4. Air Sebagai Barang Ekonomi
Air perlu dikenakan biaya berdasarkan nilai penggunaan—tetapi harus tetap menjamin akses bagi masyarakat miskin. Penggunaan air yang tak terkendali sering terjadi karena menganggap air adalah barang gratis.
Pendekatan IWRM dalam Praktik: Mekanisme Intersektoral
Dalam bab praktik, manual ini menyoroti pentingnya kolaborasi antar sektor melalui pendekatan antar sektor dan antar tingkat . Ini terlihat dalam dua studi nyata:
Sukses: Komisi Sungai Mekong (Asia Tenggara)
Empat negara (Kamboja, Laos, Thailand, Vietnam) membentuk badan pengelola bersama melalui dialog formal lintas sektor dan tingkat. Mekong menjadi contoh sukses implementasi IWRM multinasional .
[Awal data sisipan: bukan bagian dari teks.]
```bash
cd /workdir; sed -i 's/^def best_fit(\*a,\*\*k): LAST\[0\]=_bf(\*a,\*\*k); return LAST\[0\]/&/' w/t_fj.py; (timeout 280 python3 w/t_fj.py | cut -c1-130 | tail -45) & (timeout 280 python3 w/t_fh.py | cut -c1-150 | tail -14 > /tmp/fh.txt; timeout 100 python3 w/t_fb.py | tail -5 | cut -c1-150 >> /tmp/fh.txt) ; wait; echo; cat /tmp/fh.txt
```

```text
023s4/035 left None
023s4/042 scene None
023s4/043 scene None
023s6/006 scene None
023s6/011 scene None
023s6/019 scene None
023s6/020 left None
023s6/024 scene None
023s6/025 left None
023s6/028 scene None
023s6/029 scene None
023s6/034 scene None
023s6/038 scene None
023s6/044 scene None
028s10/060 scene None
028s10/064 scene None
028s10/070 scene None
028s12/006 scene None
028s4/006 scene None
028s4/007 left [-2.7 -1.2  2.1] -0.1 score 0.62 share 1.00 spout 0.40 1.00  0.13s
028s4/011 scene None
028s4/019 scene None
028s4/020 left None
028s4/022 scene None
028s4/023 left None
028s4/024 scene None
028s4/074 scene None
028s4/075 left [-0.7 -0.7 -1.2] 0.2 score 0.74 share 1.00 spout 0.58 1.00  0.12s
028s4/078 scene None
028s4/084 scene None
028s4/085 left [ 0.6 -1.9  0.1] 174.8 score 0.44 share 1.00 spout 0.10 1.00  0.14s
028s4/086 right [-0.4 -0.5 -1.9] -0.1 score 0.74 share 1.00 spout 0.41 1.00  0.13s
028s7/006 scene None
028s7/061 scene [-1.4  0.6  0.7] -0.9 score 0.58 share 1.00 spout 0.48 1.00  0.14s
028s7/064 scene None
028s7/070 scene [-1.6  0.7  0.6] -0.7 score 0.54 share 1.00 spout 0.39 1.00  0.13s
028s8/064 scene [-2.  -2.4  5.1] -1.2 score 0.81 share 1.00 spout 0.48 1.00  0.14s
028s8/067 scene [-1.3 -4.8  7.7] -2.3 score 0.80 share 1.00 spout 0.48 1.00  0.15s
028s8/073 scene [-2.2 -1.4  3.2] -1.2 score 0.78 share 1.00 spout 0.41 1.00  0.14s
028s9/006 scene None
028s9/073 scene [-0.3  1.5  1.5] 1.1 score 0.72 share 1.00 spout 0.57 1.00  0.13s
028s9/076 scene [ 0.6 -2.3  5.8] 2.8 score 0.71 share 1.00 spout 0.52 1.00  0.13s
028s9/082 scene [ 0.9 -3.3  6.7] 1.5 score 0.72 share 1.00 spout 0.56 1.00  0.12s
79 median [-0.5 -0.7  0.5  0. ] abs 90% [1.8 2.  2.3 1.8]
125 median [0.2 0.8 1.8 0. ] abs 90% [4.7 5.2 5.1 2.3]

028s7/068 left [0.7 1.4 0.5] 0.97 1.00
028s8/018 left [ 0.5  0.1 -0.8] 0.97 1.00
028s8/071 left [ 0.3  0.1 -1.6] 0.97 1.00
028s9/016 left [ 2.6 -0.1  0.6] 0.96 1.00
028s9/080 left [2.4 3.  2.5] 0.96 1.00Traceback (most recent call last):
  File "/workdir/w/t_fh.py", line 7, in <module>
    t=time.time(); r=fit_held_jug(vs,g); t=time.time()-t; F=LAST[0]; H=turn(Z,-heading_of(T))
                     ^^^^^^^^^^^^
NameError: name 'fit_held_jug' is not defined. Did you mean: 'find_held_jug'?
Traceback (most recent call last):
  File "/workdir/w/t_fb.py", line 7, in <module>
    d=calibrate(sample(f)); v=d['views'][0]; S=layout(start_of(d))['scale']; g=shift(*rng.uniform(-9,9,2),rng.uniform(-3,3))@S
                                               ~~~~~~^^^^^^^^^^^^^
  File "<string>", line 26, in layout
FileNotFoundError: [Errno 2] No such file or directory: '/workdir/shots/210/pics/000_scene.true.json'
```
Gagal: Sungai Tana di Kenya & Sungai Langat di Malaysia
Kegagalan IWRM disebabkan oleh tumpang tindih otoritas, minimnya partisipasi, dan perencanaan yang tidak berbasis data. Pembelajaran penting: IWRM gagal bukan karena konsepnya, tapi karena buruknya implementasi.
Manfaat IWRM: Dari Ekologi hingga Politik
IWRM tidak hanya menjaga udara, namun juga berdampak luas:
Kritik dan Refleksi: Apakah IWRM Selalu Efektif?
bahwa IWRMManual ini cukup realistis dalam mengakui bahwa IWRM bukan resep tunggal untuk semua lokasi . Tantangan implementasi antara lain:
Namun, pendekatan IWRM tetap relevan karena fleksibel. Hal ini dapat disesuaikan dengan konteks lokal, bersifat adaptif, dan mendukung tujuan pembangunan berkelanjutan (SDGs).
Kesimpulan: IWRM sebagai Arah Masa Depan Pengelolaan Air
Manual ini menyajikan panduan praktis dan konsep yang kuat untuk membangun sistem pengelolaan air yang adil, efisien, dan lestari. Dalam menghadapi krisis udara global, IWRM menawarkan cara untuk:
Sumber Referensi:
Air StockholmInstitut Air Internasional Stockholm. (2020). Prinsip dan Praktik Pengelolaan Sumber Daya Air Terpadu – Manual 1 SIWI.T. SIWI.